Когда в военном госпитале мне сказали про справку, я лишний раз убедился, что за всё надо платить. Вот и настал мой черёд расплачиваться. За свободу от армии, за постой, за таблетки и прочие удовольствия, предоставленные мне в своё время лечебным заведением. Надо было идти на поклон. Само собой, я понимал, что при получении нужной мне справки могут возникнуть сложности. Что её так просто не получить. Необходимо было попасть на приём и объяснить ситуацию. Тем более, что за последние пятнадцать лет, я ни за какими “услугами” в диспансер не обращался.
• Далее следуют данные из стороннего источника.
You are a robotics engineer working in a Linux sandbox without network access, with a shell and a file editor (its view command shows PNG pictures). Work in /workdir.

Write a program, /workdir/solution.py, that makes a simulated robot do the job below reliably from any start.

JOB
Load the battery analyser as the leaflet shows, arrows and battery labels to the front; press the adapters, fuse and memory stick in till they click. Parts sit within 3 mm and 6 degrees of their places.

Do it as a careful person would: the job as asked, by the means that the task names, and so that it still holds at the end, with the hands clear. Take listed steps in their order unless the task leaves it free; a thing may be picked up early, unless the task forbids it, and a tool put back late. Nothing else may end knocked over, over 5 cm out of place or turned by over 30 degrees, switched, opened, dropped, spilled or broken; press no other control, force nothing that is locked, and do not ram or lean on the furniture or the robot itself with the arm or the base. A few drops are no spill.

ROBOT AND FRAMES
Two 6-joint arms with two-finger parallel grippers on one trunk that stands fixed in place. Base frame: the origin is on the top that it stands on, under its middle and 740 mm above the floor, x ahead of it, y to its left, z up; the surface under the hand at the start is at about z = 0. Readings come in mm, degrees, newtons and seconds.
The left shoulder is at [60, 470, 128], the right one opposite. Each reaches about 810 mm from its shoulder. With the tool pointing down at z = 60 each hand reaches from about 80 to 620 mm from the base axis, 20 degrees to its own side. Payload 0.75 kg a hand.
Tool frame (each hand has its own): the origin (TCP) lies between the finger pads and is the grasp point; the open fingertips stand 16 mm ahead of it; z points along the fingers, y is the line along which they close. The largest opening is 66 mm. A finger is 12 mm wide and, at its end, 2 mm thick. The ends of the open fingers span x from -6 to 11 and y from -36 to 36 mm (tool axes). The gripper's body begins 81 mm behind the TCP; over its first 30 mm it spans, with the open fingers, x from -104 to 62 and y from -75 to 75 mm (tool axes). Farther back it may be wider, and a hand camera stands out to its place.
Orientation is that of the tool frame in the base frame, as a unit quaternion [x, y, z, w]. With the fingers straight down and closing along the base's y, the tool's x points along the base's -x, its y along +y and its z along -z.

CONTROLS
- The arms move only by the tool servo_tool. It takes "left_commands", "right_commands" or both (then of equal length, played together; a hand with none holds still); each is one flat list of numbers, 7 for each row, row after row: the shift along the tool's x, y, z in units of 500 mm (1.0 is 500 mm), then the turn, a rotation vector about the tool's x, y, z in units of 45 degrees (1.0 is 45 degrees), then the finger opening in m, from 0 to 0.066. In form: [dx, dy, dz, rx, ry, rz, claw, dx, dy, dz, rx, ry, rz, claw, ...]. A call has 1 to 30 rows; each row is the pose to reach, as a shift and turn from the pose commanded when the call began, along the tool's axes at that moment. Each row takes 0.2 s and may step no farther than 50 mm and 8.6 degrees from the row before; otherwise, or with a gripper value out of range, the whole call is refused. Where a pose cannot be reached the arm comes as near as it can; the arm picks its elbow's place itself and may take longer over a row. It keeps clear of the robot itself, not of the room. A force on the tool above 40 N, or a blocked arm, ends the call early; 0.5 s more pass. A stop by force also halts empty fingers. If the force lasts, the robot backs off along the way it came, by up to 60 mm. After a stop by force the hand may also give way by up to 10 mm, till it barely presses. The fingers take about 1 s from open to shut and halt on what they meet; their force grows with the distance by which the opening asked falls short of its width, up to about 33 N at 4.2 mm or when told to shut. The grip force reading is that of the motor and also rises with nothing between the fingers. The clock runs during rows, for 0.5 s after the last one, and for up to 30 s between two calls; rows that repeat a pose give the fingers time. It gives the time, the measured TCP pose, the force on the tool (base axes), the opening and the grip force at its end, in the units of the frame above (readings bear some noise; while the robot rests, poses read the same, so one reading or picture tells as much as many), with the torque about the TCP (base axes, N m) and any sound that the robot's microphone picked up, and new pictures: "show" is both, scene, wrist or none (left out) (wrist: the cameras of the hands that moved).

Приезжаю. Посетителей нет. Как правило, “клиентов” можно заприметить ещё на выходе из метро по странному поведению, а тут тишина и пустые коридоры. Карантин. Мою участковую замещает какой-то временный врач. Фамилия его, как и у куратора с биржи труда, заканчивается на “ВИЧ”. Молодой парень в белом халате нараспашку, лет – не больше двадцати пяти, весьма среднего роста и с каким-то “стёртым” лицом. Я даже не заметил, был ли он в маске или без неё. Это, наверное, оттого, что жалкая заплатка за полгода успела стать неотъемлемой частью человеческого лица. А средний тип внешности сейчас наиболее распространён. Кстати, ношение на лице маски примиряет между собой красивых и некрасивых женщин. У людей с проблемной кожей появилось законное основание прятать лицо от всеобщего обозрения. Маска также защищает от использования чужой внешности без согласия её владельца. Мне кажется, что не за горами тот день, когда люди яркой наружности начнут оскорблять чувства людей с заурядными лицами. Неграмотное понимание толерантности приведёт к тому, что все станут одинаково безликими.
– Вы ко мне? – спрашивает врач.
– К Вам.
– Ну, проходите.
Вхожу в кабинет. Сажусь напротив его стола. Кабинет самый обычный: маленький, тесный и неуютный. Совсем как в районной поликлинике. Только решётки на окнах, замаскированные под восходящее солнце – четвертинка круга в правом углу окна, а от неё веером расходятся лучи во все остальные уголки рамы. Довольно частый заоконный “узор” в казённых учреждениях. Излагаю врачу свое дело. Так, мол, и так: нужна справка. Какая справка? Куда? На работу. На какую работу? На работу с больными коронавирусом. Врач неспешно листает мою медкарту: “Ага. Угу”. Я с надеждой смотрю на него. От этого клопа в белом халате сейчас многое зависит. Наконец, врач закрывает карту, извиняется и выходит из кабинета. При этом карту забирает с собой. Отсутствует он минут пять или около того, а когда возвращается, садится и начинает говорить, то в его голосе отчётливо слышится раздражение.
– А Вы знаете, что у вас шизофрения?